Digging DLINQ
Just gave DLINQ a quick shot and it indeed is quite impressive. The way Table and Column attributes are used for database mapping is similar to that of XML Serialization:
[Table(Name="Products")]
public class Product
{
[Column]
public int ProductID { get; set; }
[Column]
public string ProductName { get; set; }
[Column]
public decimal UnitPrice { get; set; }
}
Now, you can use LINQ syntax to perform strong typed database query:
{
string ConnStr =
@"Server=localhost;Database=Northwind;";
DataContext ctx = new DataContext(ConnStr);
Table<Product> prods = ctx.GetTable<Product>();
//this is COOL!
var list = from p in prods
where p.UnitPrice > 30
select p;
foreach (var p in list)
{
Console.WriteLine("{0,5}\t{1,-32}\t{2,-6}",
p.ProductID, p.ProductName, p.UnitPrice);
}
}
Pretty neat, agree?
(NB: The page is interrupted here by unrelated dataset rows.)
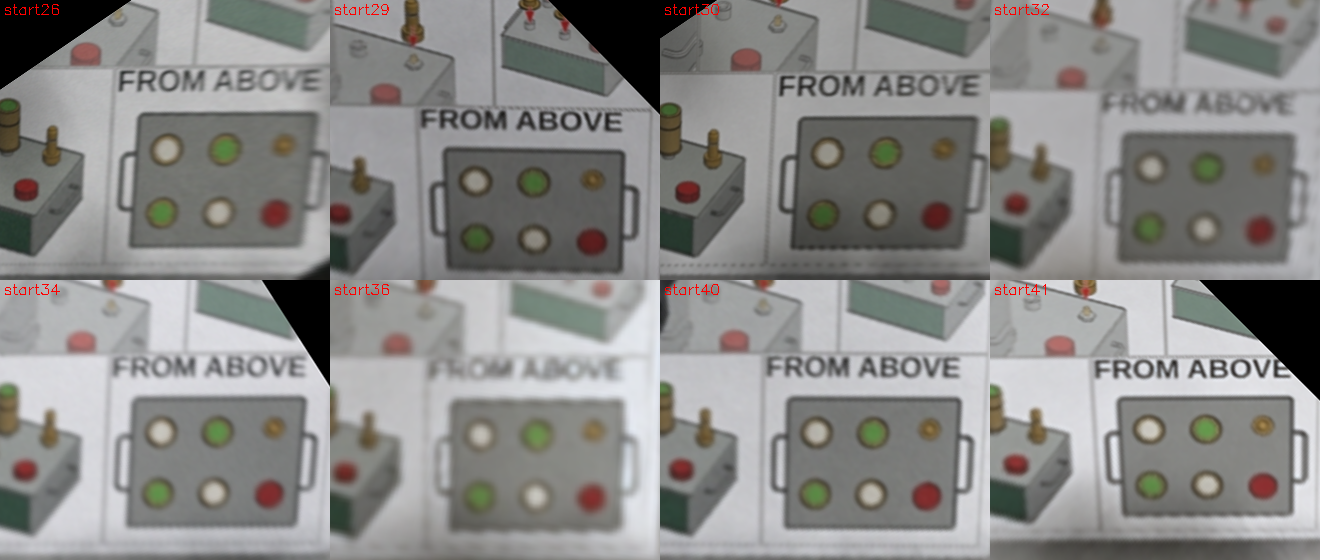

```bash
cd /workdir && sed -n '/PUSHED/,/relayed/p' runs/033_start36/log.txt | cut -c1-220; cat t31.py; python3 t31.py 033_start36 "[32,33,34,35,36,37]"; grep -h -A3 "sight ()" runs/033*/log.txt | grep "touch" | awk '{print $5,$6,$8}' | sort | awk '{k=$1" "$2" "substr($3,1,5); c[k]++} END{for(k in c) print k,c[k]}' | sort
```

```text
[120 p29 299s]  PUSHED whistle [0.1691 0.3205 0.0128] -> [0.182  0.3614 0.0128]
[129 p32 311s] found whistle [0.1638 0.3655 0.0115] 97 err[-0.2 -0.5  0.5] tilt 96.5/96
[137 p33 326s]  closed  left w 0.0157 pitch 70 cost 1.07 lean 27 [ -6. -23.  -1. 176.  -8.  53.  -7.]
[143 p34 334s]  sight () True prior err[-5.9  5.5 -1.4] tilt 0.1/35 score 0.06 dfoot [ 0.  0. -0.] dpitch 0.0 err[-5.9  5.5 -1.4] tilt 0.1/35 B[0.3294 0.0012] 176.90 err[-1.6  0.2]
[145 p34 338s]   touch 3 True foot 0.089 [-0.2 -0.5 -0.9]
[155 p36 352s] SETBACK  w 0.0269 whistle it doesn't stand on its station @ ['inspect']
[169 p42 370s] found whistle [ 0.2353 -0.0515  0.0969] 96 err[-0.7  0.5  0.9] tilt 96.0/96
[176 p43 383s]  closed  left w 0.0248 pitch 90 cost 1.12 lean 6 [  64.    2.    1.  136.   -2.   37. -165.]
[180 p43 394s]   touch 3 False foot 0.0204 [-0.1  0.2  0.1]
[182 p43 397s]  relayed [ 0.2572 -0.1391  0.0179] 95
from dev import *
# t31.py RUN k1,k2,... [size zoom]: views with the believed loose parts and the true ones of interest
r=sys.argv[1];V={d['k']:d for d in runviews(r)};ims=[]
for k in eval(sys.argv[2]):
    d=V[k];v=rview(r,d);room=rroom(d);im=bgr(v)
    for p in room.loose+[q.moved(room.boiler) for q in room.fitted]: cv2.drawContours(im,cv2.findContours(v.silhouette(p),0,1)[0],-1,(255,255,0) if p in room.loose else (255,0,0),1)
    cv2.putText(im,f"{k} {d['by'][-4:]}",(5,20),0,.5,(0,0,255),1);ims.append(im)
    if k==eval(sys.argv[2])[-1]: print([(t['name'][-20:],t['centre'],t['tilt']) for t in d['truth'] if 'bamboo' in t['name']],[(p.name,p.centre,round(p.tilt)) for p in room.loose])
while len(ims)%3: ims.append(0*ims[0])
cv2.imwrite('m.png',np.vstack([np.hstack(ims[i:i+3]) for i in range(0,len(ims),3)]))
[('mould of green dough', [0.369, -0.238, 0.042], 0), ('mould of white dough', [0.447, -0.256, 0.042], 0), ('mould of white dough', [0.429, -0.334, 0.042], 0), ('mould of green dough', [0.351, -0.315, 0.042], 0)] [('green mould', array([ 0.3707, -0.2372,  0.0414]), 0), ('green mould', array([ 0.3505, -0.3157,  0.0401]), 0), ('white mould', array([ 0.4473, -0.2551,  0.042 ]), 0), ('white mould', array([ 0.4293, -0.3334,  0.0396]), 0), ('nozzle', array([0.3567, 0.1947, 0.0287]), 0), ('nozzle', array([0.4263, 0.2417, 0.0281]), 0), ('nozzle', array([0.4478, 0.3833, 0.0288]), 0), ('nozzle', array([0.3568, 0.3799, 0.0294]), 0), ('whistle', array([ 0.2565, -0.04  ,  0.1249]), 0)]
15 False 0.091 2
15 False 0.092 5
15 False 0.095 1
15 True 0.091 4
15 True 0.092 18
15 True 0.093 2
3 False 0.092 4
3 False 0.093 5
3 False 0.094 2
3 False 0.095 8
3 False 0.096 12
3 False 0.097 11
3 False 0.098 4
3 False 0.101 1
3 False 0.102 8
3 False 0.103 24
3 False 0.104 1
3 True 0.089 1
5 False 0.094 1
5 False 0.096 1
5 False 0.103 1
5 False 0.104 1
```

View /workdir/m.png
I only wish this were available eailier so that I didn’t have to deal with typed dataset. That was aweful… Some further point of interests:
- Is the underlying SQL generated by DLINQ effecient? (IQueryable and the expression tree do deserve their own blog entries).
- Mapping between foreign key relationship to object graphs.